If Steven Henikoff has thought seriously about leaving the Fred Hutchinson Cancer Research Center since he started working there in 1981, there's no sign of it today. "I found the Hutch right from the start to be the ideal place to do what I want to do," he says. "There's never been an incentive to change." He's serious: Henikoff, who has a joint appointment at the University of Washington, has never so much as taken a sabbatical since he joined.
But why should he? Henikoff has made a stellar reputation for his lab — as much for the science performed there as for the credit he gives to the people who join him as grad students or postdocs and the opportunities that open up to them as Henikoff alums.
The lab's focus includes epigenomics — including histone variants and DNA methylation — and centromeric chromatin. His lab has also been the birthplace of tools essential to the community, such as TILLING (or targeting induced local lesions in genomes), a large-scale approach to reverse genetics that relies on mutagenizing whole populations and then screening them for mutations. The approach was invented in Henikoff's lab years ago, and while it's no longer part of his research, his team still supports it "as a service for various organisms."
In a recent project, Henikoff's team helped tease apart the mystery of the centromere, such as how it's maintained "despite the fact that sequence doesn't seem to matter," he says. In work just published in Cell, Henikoff and postdoc Takehito Furuyama discovered that, while all nucleosomes wrap DNA in the same direction, the nucleosomes in centromeres actually wrap it in reverse. "It has some really profound implications," Henikoff says. "All the interaction surfaces that are holding together that nucleosome are facing away from each other." The idea that comes out of this finding is that it's the wrapping pattern that's causing the centromere to be so different from the rest of the chromosome.
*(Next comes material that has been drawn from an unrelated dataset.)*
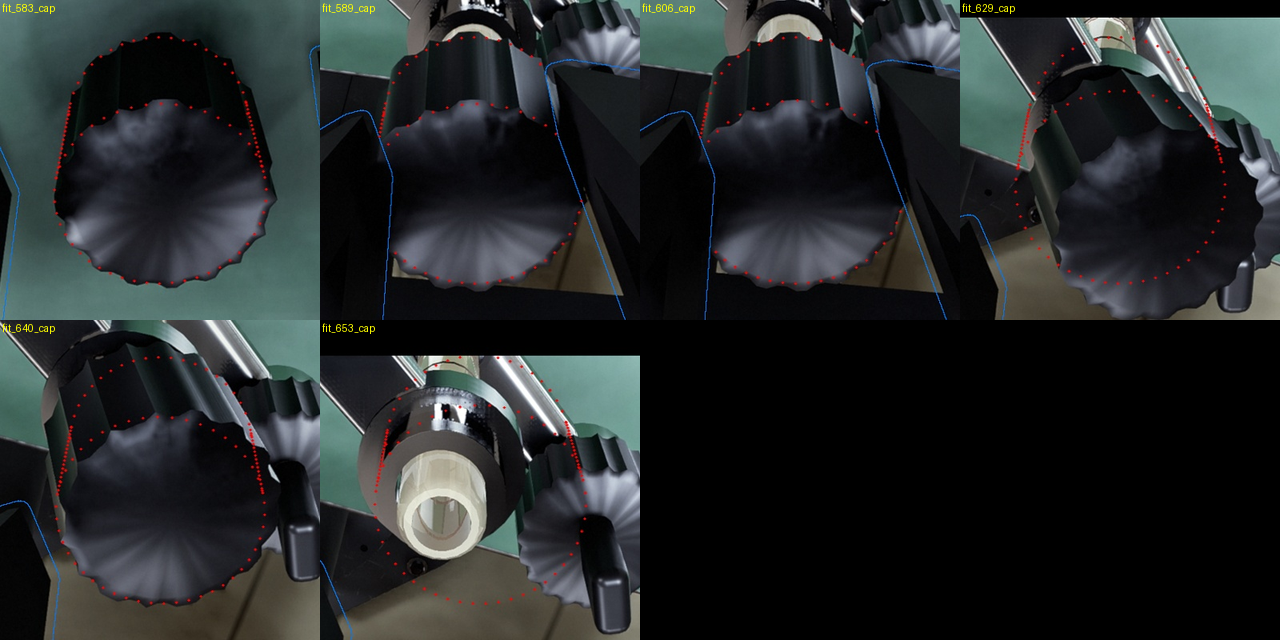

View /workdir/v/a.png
Henikoff says it was the practice of his PhD advisor, Matt Meselson at Harvard, that showed him how important it was to let students carve out their own paths. "He gave us a lot of independence," Henikoff says of his days studying Drosophila RNA in the late '70s. "I felt that that was great training to be self-reliant."
In his own lab, Henikoff makes clear the benefits of interacting with colleagues while emphasizing the need to establish one's own projects. "I try to make the lab more a community of independent scholars," he says. "I don't encourage at all team research." Genomics as a field lends itself to the concept of team research, he says, but he believes a better approach is to encourage collaborations while ensuring that each scientist is responsible for and invested in his or her own projects. "I think that's the best training," he says. "After you leave your postdoc, you're going to be out there on your own" and he wants to make sure his trainees leave the lab equipped to stand on their own feet. To that end, Henikoff avoids any impulse to micromanage. "I'm not going to look over anyone's shoulder," he says.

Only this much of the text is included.